In this PR, I also made changes to the RobertaFeaturizer. Most notably, both BertFeaturizer and RobertaFeaturizer no longer use the dual-inheritance model originally present in RobertaFeaturizer. It turns out that dual-inheritance is a problematic model in our context, as certain deepchem-ic methods will be overridden by the inherited HuggingFace transformer. This issue became apparent in the fact that __call__() did not behave expectedly.

This week, I also created PRs for HuggingFace model wrappers that will add HuggingFace’s BertModel to DeepChem (https://github.com/deepchem/deepchem/pull/2667) and create a MoleculeNet data loader for FASTA data (https://github.com/deepchem/deepchem/pull/2666).

The Project

In my opinion, the biggest accomplishment of this GSoC project is the creation of a pattern for the incorporation of HuggingFace code in DeepChem. This pattern should easily extrapolate to the incorporation of models from other libraries, measurably increasing the efficiency of future efforts to incorporate external code in DeepChem.

I believe that this will enable DeepChem to become a more powerful tool for interoperability in scientific machine learning, making users’ lives easier by crossing the moats between different libraries.

PR Highlights From My GSoC Project

Future Work

I am currently still putting the finishing touches on some of the PRs above.
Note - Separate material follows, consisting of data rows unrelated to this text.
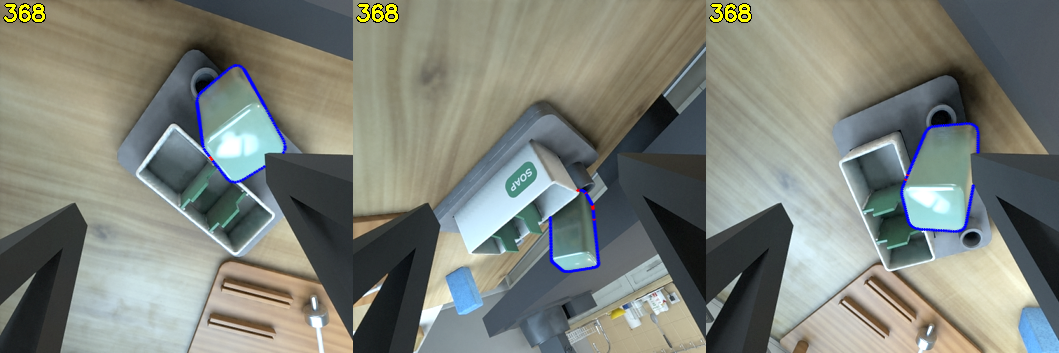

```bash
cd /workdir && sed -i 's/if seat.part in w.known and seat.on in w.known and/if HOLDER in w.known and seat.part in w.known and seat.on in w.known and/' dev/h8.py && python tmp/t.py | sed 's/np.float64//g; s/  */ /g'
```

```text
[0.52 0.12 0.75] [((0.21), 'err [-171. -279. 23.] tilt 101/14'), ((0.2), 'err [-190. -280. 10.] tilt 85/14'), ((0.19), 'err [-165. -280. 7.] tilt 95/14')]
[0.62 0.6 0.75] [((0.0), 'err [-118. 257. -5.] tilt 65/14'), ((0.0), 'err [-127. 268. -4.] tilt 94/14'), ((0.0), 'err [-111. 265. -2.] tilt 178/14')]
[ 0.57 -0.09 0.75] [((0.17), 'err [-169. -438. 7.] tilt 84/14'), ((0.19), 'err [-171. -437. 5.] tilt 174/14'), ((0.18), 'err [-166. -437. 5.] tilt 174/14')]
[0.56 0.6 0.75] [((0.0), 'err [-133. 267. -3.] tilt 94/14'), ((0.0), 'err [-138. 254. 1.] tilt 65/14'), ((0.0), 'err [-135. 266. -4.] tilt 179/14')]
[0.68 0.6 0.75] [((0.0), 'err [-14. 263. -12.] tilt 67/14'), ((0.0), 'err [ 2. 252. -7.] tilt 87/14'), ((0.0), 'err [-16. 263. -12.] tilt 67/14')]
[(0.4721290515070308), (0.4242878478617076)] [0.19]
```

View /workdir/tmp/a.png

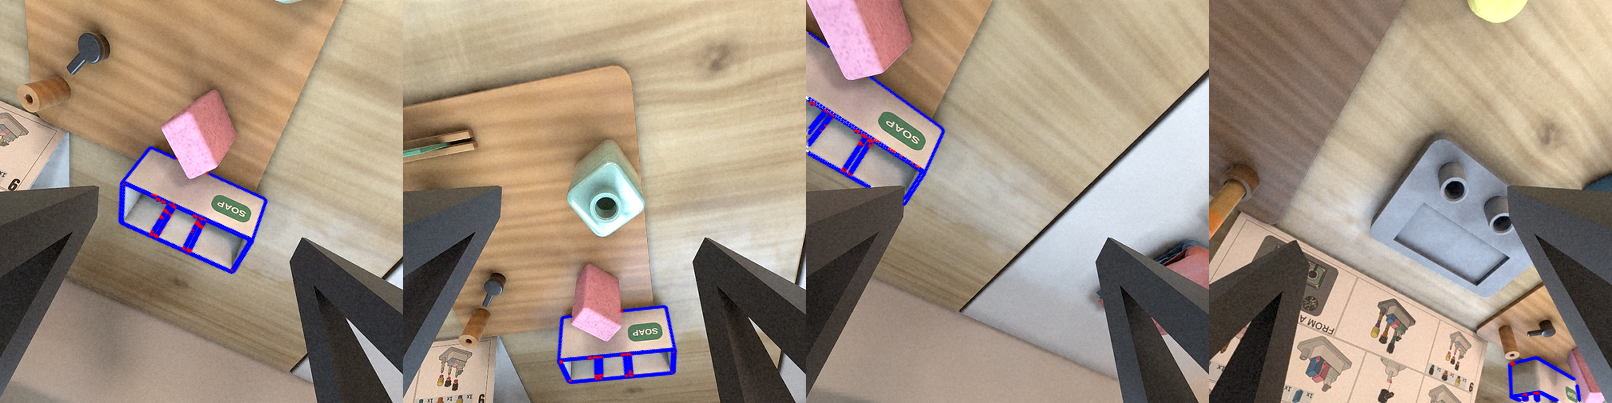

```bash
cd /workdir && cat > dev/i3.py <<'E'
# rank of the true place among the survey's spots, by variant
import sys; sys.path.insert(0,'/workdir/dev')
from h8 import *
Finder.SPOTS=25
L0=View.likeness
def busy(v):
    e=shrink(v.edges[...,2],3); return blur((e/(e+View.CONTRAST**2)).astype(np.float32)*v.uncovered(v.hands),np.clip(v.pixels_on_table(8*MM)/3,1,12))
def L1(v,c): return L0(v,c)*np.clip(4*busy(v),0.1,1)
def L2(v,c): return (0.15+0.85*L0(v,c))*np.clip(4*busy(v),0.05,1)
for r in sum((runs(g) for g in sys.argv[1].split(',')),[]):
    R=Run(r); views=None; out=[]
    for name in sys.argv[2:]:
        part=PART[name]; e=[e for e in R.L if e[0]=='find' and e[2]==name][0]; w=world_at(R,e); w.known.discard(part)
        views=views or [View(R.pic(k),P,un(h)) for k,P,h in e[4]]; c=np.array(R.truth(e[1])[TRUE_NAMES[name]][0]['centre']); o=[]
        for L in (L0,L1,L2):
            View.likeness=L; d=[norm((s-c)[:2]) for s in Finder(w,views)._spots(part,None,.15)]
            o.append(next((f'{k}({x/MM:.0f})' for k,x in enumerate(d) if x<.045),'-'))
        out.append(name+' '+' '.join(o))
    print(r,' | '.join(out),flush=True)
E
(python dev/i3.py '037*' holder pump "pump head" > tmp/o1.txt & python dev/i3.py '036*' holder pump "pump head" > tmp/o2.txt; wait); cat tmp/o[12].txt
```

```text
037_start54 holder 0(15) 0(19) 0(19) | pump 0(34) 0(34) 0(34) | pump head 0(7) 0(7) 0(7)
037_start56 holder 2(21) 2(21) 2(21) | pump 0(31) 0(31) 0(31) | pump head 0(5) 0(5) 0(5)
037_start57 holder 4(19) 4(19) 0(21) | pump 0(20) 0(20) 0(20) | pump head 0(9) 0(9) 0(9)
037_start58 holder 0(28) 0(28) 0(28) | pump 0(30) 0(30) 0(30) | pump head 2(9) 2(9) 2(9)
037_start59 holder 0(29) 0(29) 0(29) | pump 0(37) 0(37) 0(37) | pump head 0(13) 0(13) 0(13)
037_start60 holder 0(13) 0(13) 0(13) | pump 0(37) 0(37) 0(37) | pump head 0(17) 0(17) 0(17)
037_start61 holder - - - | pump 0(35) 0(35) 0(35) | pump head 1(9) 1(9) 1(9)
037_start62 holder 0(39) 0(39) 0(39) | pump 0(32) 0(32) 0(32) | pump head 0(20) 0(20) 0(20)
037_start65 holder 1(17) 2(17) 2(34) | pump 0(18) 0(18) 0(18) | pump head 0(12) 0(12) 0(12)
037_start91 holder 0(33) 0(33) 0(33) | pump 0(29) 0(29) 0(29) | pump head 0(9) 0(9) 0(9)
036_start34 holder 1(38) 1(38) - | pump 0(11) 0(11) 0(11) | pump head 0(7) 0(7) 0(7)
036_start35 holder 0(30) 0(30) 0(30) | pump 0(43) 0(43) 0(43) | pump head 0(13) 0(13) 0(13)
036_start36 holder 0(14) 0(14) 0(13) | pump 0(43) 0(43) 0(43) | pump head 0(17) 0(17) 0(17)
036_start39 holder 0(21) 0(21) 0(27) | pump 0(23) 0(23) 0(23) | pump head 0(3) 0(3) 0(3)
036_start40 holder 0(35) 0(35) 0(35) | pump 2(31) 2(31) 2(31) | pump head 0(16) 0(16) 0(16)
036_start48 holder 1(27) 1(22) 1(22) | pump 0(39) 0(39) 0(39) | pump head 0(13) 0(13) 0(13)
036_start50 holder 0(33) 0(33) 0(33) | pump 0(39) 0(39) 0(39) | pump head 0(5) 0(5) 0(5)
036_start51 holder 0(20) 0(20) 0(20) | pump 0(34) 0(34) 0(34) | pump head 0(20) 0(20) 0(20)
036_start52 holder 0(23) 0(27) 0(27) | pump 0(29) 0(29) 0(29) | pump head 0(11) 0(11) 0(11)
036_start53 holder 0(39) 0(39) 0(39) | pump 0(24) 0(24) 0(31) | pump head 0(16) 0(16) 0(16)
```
Bharath informed me that DeepChem operates an optional GSoC “extension,” which allows GSoC students to further extend their projects in the week after GSoC. I plan to participate in this extension with the following planned contributions:

  • Two of the four PRs mentioned above still need a little additional testing before they are ready for a merge as of the time of this writing. In the week after the GSoC project is completed, I plan to not only make these PRs ready to merge, but also to embark upon an additional project for the summer.
  • Based on a suggestion from Seyone, I will be adding a tutorial to DeepChem which attempts to replicate the attention visualization and T-SNE projections from Elnaggar et al’s ProtTrans paper.